Муха-Шептуха живо стрясла ему в рот душу Петрика, которую он и проглотил, а заячья душка давай бог ноги, прыг-прыг прямо мухе-Шептухе в пустой мешок.

А муха-Шептуха опять затянула мешок крепко-накрепко нитками, перекинула его за спину и мах-махом в кухню под стол. Зайцу нос лапочкой щекотнула, чихнул заячий нос, заяц вобрал в себя свою собственную душу, да к выходу.

— Проваливай, ну тебя! — заорал радостно Ганька и открыл настежь двери. Проваливай!

Мелькнул белый заячий хвост, и поминай как звали, удрал заяц.

К плите вернулся Ганя сердитый, ворчит:

— Если не ты, Духовик, самый главный, зачем же ты важничал?

Смотрит: ан Духовика вовсе нет никакого. Валяется луковка, валяются макаронки.

— Тьфу! — сказал Ганя. Взял корку хлеба, посолил ее, посолил луковку-Двоехвостку и съел.

Утром Петрик встал прежний, веселый, ничего не боялся. Какао выпил три чашки, все хвалил да похваливал. Тетю Сашу целовал, чуть серьгу из уха не вырвал, рассмешил старого дядю, нянюшку с ног сбил.

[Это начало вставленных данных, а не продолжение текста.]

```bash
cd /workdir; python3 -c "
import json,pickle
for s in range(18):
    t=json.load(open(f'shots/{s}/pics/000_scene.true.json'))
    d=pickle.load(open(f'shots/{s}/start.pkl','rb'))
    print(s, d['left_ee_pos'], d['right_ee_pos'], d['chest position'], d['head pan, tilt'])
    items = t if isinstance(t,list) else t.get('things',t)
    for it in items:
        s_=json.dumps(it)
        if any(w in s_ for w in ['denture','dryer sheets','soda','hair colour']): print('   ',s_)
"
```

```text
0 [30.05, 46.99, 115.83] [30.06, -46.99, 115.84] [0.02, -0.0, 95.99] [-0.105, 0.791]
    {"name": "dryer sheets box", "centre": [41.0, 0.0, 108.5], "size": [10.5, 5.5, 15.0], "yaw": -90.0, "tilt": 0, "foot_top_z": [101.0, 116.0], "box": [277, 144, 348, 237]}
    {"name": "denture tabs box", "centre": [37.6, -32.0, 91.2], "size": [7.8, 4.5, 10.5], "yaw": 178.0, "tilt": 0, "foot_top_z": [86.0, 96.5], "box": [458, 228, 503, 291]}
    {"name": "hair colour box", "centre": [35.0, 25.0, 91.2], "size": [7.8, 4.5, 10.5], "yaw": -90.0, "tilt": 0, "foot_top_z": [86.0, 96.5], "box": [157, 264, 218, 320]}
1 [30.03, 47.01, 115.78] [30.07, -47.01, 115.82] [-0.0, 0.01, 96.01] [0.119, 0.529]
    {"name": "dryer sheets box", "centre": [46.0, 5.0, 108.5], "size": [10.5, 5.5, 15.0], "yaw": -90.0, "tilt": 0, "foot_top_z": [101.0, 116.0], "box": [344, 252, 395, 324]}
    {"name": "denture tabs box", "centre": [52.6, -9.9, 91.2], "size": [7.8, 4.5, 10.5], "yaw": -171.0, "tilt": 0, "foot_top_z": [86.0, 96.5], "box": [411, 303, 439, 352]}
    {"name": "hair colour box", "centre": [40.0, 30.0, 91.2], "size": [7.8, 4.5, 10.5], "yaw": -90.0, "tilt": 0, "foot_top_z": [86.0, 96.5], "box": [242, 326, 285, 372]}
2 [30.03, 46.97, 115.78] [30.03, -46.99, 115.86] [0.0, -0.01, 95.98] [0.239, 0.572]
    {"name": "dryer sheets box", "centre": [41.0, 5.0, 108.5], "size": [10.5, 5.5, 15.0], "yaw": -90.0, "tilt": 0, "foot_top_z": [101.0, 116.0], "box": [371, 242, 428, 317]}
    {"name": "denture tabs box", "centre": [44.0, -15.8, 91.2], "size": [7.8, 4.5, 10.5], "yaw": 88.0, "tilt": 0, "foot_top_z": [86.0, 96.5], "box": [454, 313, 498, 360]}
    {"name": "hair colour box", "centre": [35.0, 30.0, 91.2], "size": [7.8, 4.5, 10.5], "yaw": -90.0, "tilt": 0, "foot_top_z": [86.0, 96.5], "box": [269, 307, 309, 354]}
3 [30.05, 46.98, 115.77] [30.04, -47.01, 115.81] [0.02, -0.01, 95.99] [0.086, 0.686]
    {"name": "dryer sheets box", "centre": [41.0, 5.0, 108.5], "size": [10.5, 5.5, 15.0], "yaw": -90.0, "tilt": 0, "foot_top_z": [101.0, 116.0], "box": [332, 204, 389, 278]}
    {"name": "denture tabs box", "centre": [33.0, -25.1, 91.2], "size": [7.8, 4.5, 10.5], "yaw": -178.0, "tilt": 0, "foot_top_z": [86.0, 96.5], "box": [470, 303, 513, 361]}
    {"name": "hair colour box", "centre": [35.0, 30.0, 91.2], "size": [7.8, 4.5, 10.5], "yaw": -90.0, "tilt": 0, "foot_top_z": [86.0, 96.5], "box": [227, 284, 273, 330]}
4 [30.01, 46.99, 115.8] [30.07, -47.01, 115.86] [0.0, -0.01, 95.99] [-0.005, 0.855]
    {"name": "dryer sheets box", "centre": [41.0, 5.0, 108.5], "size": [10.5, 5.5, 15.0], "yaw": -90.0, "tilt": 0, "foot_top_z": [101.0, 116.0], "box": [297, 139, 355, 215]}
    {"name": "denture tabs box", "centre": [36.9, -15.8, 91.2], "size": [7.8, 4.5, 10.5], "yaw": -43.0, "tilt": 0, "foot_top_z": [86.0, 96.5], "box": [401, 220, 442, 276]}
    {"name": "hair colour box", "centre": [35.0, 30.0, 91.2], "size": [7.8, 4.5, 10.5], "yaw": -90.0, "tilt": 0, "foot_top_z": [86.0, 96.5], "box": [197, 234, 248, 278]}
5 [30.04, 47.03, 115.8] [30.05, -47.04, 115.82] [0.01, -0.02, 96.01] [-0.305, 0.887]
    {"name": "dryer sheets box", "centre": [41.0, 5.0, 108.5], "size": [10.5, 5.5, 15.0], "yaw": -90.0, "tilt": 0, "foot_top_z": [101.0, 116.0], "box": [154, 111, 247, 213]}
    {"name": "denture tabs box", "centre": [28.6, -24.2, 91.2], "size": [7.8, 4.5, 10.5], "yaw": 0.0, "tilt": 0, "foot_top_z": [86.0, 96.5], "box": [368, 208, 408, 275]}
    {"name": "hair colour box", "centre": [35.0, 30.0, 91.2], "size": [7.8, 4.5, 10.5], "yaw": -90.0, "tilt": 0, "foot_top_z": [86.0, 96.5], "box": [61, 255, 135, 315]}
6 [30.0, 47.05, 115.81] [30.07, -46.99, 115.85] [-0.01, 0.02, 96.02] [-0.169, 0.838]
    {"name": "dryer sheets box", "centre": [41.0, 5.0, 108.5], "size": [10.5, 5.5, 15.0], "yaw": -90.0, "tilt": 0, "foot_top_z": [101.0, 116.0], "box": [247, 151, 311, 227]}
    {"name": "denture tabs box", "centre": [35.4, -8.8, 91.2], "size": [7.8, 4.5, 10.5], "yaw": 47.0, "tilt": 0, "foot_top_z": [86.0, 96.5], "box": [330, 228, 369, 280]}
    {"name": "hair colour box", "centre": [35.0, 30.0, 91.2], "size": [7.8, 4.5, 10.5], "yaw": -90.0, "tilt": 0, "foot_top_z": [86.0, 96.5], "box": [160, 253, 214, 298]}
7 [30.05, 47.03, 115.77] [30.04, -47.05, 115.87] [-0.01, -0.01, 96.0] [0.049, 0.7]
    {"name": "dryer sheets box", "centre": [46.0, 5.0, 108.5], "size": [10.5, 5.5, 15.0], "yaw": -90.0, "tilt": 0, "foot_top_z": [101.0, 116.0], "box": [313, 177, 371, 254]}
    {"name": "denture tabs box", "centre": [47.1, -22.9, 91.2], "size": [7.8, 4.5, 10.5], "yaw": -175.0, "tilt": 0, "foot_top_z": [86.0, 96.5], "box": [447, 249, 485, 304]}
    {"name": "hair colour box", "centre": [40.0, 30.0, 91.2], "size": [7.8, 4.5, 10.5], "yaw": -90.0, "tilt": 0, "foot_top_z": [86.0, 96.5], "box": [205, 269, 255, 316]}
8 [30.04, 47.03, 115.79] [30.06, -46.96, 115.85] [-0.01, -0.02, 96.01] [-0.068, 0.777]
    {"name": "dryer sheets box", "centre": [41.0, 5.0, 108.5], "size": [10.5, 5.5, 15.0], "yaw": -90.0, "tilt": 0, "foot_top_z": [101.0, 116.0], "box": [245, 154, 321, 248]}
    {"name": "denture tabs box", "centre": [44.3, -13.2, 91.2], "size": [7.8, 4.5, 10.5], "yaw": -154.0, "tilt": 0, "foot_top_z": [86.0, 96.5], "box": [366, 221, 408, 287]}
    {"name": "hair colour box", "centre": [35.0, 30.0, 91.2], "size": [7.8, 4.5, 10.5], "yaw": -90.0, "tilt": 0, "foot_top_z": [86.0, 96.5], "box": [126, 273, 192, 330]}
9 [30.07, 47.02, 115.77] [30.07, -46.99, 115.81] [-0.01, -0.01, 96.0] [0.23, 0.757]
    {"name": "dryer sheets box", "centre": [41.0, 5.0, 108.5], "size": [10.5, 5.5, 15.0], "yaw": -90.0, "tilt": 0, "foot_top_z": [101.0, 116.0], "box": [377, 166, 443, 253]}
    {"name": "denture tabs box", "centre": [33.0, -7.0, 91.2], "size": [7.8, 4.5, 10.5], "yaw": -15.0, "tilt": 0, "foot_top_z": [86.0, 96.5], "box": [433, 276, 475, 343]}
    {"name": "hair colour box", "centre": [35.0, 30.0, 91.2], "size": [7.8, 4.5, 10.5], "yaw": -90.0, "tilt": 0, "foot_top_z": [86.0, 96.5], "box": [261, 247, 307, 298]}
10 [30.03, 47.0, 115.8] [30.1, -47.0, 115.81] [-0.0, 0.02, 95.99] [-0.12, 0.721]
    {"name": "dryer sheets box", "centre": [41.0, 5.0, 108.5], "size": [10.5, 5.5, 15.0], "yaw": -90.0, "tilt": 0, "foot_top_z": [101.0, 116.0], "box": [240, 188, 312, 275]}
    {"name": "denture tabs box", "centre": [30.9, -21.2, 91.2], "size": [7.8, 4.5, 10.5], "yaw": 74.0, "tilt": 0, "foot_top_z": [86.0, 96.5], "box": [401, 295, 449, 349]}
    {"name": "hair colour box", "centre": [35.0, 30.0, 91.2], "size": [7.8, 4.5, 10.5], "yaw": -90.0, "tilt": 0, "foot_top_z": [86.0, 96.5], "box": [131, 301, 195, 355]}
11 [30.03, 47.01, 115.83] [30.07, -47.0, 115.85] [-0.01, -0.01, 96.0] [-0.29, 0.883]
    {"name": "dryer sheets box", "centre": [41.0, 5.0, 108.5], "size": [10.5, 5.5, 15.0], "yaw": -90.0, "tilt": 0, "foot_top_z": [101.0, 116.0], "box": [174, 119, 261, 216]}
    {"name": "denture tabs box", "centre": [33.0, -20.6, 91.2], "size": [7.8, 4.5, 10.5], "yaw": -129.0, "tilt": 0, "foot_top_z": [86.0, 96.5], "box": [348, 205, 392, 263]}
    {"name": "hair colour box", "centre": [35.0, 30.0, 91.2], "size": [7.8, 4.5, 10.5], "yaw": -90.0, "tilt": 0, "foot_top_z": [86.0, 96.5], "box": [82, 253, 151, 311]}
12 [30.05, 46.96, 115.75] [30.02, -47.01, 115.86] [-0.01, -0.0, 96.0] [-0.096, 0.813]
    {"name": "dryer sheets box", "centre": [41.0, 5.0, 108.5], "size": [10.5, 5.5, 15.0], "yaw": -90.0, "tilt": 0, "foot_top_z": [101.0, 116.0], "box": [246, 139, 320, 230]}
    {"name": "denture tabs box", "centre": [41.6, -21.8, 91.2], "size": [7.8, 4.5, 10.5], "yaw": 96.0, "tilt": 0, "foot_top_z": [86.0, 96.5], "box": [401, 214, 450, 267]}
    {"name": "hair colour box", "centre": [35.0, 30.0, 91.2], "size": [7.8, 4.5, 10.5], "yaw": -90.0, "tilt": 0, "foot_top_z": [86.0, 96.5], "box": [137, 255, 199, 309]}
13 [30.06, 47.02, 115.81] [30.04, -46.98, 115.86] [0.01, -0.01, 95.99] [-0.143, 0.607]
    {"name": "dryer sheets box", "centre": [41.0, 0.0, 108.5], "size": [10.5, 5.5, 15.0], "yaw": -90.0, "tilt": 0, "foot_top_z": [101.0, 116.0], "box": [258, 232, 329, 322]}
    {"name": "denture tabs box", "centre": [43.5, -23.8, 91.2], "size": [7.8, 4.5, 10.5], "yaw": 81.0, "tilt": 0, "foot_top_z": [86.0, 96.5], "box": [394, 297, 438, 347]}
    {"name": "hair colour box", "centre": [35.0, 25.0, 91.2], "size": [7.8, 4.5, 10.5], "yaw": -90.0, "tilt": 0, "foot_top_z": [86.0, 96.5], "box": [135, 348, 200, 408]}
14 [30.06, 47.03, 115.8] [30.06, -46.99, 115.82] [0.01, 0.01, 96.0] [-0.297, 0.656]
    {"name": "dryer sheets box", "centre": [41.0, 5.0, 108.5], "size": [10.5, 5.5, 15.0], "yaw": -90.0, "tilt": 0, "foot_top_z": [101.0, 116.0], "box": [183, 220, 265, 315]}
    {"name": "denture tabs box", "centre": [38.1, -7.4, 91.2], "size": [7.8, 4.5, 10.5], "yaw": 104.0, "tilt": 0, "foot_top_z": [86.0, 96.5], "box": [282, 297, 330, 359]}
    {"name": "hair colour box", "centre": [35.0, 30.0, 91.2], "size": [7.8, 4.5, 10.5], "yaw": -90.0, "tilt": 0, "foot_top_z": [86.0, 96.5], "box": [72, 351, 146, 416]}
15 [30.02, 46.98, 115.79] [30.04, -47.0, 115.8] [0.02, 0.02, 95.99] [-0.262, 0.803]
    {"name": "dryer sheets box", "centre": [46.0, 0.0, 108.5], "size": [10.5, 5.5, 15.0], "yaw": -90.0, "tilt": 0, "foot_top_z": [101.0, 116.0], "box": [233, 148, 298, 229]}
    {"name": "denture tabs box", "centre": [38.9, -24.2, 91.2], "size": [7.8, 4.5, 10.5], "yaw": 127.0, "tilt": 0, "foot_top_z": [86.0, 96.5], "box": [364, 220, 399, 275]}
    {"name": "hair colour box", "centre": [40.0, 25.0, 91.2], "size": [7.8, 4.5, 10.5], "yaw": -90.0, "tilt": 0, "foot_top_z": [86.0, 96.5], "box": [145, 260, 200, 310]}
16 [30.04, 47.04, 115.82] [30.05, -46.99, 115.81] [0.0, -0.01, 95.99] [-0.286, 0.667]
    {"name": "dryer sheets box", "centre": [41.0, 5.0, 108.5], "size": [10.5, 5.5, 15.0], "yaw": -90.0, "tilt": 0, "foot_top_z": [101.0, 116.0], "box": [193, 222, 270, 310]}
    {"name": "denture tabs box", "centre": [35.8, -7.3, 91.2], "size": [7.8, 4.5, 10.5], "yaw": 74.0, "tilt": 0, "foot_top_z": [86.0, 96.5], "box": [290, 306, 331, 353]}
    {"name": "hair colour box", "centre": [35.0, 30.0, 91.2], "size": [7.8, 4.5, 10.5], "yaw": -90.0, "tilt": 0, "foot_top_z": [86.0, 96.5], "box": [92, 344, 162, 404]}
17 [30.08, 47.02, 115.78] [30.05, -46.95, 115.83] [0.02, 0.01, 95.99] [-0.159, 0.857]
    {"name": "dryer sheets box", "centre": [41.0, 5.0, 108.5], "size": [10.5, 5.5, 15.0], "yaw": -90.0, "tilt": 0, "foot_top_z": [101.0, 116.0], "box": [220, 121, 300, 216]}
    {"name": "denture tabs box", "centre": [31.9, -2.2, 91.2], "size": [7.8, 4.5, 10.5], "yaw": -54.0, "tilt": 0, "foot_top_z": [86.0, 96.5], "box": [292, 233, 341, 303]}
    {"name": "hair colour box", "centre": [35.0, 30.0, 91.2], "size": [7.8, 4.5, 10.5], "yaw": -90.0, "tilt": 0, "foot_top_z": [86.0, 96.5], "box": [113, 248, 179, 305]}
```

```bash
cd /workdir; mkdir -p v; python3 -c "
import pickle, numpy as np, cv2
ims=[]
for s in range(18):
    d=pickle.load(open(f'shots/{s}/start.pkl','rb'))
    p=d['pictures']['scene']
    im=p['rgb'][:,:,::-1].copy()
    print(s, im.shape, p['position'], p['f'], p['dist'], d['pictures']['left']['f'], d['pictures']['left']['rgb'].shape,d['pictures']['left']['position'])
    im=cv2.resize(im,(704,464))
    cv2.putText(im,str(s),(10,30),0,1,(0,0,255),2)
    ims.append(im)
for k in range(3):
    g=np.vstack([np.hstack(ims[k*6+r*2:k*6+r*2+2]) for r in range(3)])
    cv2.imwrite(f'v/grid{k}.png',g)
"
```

— Ну, слава богу, теперь пойдет рост хороший! — сияла нянюшка.

А Ганька так разоспался, что его мать к обеду едва добудилась:

— Ты, пострел, двери ночью открыл, настудил?

Молчит Ганя, хохочет.

О пропавшем зайце никто не жалел. Большие так даже порадовались: ну его! Из-за зайца все хлопоты приключились.

А Ганя с Петриком веселятся: по-нашему, дескать, вышло — у зайцевой мамы хорошее продовольствие, а сам он домой убежал, целый, не жареный.

Одно только мальчикам жалко: Евмея Фуфанея не пришлось больше видеть. Пришли печники, котел вынули, дыру заложили кирпичом и замазали. А для воды тетя Саша купила огромнейший жбан белой жести, который Плакида переворачивала на ночь вверх дном для просушки, а потому в этом жбане ничего не смогло завестись, даже ржавчины.